Darüber reden statt wegschauen: Lebensnahe Suchtprävention für Jugendliche
Egal ob es um Drogenkonsum, Essstörungen oder eine andere Thematik geht: Suchtverhalten unter Jugendlichen darf kein Tabu sein. Es braucht laufende Präventionsarbeit und eine professionelle Reaktion, wenn das Thema akut wird. Für steirische Schulen gibt es ein breites Unterstützungsangebot, das nun um ein neues Workshop-Programm erweitert wird. Mit „Lebensnahe PräventionsArbeit plus“ werden Jugendliche in einem geschützten Rahmen mit ihren aktuellen Wünschen, Fragen und Herausforderungen abgeholt. Die erste Schule steiermarkweit, die das Programm umsetzt, ist das BG/BRG Kirchengasse in Graz.
Dass die Corona-Pandemie gerade für Jugendliche eine große psychische Belastung ist, wurde in den letzten Monaten mehrfach durch Studien und Erfahrungen in der Praxis bestätigt. Auch wirkt sich die Pandemie negativ auf das Suchtverhalten aus – die Grenze zwischen wohltuender Ablenkung vom Alltag und krankhafter Sucht ist fließend. „Um Warnsignale bei Jugendlichen möglichst frühzeitig zu erkennen, spielt das Umfeld eine entscheidende Rolle.

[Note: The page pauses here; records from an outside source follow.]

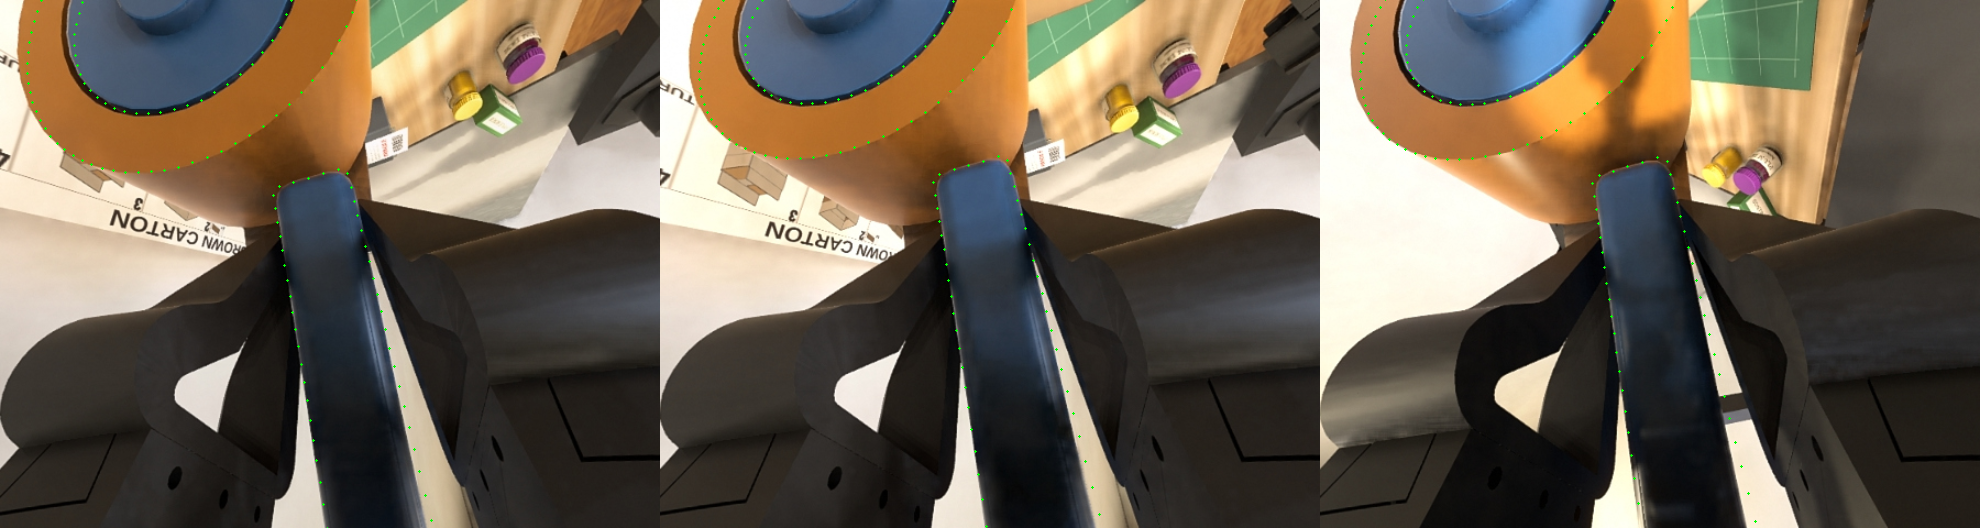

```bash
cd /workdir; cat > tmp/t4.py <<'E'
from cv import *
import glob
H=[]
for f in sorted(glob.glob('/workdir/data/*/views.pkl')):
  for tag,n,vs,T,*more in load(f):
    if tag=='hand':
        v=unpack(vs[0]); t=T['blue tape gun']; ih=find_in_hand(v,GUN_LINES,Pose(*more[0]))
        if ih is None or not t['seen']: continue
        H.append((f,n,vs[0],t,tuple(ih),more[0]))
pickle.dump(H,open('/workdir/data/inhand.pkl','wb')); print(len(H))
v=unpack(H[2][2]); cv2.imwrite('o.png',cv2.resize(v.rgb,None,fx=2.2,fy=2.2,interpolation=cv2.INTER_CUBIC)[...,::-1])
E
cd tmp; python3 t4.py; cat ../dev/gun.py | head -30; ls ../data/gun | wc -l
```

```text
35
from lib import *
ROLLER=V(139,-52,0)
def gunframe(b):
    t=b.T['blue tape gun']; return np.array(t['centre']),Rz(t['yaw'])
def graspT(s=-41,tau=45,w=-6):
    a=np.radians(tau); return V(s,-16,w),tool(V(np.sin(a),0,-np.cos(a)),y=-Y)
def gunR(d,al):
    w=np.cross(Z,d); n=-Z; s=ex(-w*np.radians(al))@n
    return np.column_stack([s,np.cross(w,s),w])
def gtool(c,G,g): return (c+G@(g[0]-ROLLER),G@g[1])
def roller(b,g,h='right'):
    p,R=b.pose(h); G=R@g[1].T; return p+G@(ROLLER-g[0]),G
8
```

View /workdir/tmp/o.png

Wir setzen daher auf ein breites Bündel an Maßnahmen an den Schulen und in Jugendeinrichtungen – von der Prävention und der Sensibilisierung bis hin zur Begleitung in akuten Anlassfällen. Das Angebot wird auch laufend weiterentwickelt, etwa um das Pilotprojekt ‚Lebensweltnahe PräventionsArbeit plus‘“, verweist Gesundheitslandesrätin Juliane Bogner-Strauß auf das neue Workshop-Angebot, das von der Caritas Steiermark umgesetzt und vom Gesundheitsfonds Steiermark finanziert wird.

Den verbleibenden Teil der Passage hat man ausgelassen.